Repeated anti-aging stem cell injection sets back aging clock in macaques by 5 – 7 years

https://www.cas.cn/syky/202506/t20250616_5073220.shtml

https://www.cell.com/cell/abstract/S0092-8674(25)00571-9?_returnURL=https%3A%2F%2Flinkinghub.elsevier.com%2Fretrieve%2Fpii%2FS0092867425005719%3Fshowall%3Dtrue

Research on the anti-aging human mesenchymal progenitor cell technology system has made progress

With the increase of age, the depletion of stem cell reserves and the resulting decline in tissue regeneration and homeostasis maintenance ability are key characteristics of body aging and aging-related diseases. However, whether stem cell depletion is a cause or effect in the aging process, and whether exogenous stem cell transplantation can effectively delay aging, are unsolved scientific problems.

Research Groups of the CAS Institute of Zoology and Xuanwu Hospital, Capital Medical University, constructed an engineered human anti-aging mesenchymal progenitor cell (SRC) with anti-aging, anti-stress and anti-malignant transformation capabilities, and verified its effect of delaying multi-organ aging in a primate, providing a new cell therapy paradigm for human aging intervention.

Back in 2011, the research team first achieved precise targeted correction of premature aging pathogenic genes in human pluripotent stem cells, proving that genetic modification of gene circuits can reverse the aging clock of human cells, laying a theoretical foundation for the generation of engineered longevity cells. After more than ten years of exploration, the team has constructed an anti-aging human mesenchymal progenitor cell (SRC) technology system – SRC 1.0 and SRC 2.0 through synthetic biology reprogramming. SRC 1.0 (2017) precisely edited the oxidative hub gene NRF2, strengthened the cell’s endogenous antioxidant defense network, and established enhanced cells with high metabolic activity and high genomic homeostasis. SRC 2.0 (2019) performed dual-site engineering modification of the longevity node gene FOXO3, reconstructed the spatiotemporal regulation network of phosphorylation signals, and endowed engineered progenitor cells with transplantable enhanced functional characteristics.

This study systematically analyzed the anti-aging phenotype of SRC 2.0. The results showed that FOXO 3-enhanced SRC exhibited significant anti-aging activity, strong environmental adaptability and excellent safety characteristics, and could effectively resist the aging microenvironment and avoid tumorigenic risks.

The team then selected elderly crab-eating macaques with a physiological state equivalent to that of healthy humans aged 60 to 70 as experimental models to conduct a 44-week SRC intervention study. Multiple intravenous injections of SRC did not lead to adverse events, and histopathological evaluation also ruled out the damage and tumorigenic risks of transplanted cells, confirming the safety and immune tolerance of SRC transplantation in non-human primate models.

In summary, through the systems biology research paradigm, this study comprehensively evaluated the intervention effect of SRC on primate aging models. The results showed that SRC transplantation can significantly delay the aging process of multiple organs in monkeys and reconstruct the homeostasis of the body, which is manifested in improving cognitive function, improving multi-tissue degenerative lesions, reducing the accumulation of senescent cells, and enhancing genome stability.
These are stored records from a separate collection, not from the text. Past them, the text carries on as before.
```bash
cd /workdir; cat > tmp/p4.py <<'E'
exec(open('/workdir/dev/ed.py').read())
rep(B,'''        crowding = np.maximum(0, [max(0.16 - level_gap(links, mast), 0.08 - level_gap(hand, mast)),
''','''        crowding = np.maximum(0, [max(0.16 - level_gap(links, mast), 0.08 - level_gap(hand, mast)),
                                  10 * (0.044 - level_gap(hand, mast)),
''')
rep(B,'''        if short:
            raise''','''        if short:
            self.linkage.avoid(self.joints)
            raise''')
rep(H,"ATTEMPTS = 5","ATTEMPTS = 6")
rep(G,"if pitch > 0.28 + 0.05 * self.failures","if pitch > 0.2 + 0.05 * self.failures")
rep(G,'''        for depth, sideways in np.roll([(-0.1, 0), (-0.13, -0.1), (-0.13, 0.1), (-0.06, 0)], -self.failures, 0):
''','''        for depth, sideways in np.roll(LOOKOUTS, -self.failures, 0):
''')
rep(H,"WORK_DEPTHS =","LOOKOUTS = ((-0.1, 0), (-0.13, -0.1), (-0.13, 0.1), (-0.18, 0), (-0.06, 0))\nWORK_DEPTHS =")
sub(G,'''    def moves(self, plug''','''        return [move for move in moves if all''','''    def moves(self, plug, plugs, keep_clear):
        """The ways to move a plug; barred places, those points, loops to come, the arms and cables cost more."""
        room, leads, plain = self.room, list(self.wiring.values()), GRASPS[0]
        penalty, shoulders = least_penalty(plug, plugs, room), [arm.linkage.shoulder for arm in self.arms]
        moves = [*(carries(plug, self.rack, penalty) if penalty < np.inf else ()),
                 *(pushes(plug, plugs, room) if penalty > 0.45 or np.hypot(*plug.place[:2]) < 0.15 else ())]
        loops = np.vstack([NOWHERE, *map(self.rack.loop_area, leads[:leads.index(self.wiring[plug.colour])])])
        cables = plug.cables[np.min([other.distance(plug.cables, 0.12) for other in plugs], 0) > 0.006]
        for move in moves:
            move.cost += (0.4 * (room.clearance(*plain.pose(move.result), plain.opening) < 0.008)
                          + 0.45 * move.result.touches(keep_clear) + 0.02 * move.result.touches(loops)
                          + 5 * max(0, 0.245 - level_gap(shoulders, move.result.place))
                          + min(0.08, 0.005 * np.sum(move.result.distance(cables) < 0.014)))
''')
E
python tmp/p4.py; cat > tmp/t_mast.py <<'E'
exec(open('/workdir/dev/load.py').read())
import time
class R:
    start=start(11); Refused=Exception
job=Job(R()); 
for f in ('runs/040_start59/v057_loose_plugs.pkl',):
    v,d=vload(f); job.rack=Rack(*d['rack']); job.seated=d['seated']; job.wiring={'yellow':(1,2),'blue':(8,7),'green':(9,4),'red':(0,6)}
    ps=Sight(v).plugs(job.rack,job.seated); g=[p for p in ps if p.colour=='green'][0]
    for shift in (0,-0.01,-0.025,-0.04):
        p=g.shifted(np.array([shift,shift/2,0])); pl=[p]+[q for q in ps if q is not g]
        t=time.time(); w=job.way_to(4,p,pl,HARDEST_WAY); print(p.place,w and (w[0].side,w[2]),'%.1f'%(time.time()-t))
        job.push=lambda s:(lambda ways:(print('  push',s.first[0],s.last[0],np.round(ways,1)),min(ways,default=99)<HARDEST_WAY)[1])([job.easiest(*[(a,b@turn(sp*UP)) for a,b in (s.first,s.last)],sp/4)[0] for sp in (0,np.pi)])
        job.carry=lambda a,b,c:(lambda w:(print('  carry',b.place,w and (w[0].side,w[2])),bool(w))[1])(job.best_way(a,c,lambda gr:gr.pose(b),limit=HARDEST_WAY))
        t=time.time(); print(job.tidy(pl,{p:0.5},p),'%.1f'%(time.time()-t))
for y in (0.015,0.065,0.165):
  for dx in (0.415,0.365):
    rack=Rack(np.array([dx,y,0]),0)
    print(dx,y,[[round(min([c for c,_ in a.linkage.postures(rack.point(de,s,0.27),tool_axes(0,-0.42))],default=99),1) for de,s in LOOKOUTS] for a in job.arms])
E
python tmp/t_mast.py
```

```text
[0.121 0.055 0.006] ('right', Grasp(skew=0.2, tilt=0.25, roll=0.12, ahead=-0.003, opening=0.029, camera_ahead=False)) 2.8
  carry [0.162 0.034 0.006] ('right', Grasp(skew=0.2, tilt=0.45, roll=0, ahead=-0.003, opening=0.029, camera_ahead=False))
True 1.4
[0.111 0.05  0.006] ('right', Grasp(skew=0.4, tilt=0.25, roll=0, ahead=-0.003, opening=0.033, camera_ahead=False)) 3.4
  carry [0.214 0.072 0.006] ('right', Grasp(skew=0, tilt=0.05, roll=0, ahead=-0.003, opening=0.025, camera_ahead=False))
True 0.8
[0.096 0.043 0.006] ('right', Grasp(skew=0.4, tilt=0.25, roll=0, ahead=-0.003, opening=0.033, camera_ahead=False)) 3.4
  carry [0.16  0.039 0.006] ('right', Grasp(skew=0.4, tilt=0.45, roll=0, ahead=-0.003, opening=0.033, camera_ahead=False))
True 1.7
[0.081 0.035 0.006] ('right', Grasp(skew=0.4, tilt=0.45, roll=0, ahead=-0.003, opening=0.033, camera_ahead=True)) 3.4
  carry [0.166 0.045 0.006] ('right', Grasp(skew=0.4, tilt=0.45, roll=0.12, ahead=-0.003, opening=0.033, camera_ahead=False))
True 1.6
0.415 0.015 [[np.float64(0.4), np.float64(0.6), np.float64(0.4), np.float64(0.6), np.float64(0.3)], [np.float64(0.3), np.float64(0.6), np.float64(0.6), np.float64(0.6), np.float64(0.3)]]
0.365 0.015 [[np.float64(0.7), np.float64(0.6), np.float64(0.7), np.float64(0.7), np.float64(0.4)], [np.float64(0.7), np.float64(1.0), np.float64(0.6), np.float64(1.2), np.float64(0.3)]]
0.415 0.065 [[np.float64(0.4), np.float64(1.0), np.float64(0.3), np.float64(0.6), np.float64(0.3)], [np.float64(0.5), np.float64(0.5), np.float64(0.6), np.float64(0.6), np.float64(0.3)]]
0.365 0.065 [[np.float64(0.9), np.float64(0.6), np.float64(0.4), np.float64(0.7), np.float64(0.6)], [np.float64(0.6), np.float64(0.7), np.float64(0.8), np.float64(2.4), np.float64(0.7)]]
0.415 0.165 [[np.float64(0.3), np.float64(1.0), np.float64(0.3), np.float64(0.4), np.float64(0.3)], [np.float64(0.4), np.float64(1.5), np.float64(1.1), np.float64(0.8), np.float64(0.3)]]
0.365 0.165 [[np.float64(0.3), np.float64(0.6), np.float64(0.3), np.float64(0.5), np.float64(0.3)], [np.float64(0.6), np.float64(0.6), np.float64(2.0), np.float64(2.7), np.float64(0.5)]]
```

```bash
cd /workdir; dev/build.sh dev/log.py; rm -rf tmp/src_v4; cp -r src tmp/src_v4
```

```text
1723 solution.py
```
At the gene expression level, SRC transplantation can achieve systematic rejuvenation of the aging-related gene expression network of more than half of the tissues, and reverse the expression profile of aging-related genes in key systems in the single-cell dimension. Aging clock analysis based on machine learning confirmed that the biological age of immature neurons was reversed by 6 to 7 years, and the biological age of oocytes was reversed by 5 years.

At the same time, mechanism exploration showed that exosomes released by SRC played a core role in promoting cell rejuvenation, inhibiting chronic inflammation, and maintaining genome and epigenome stability.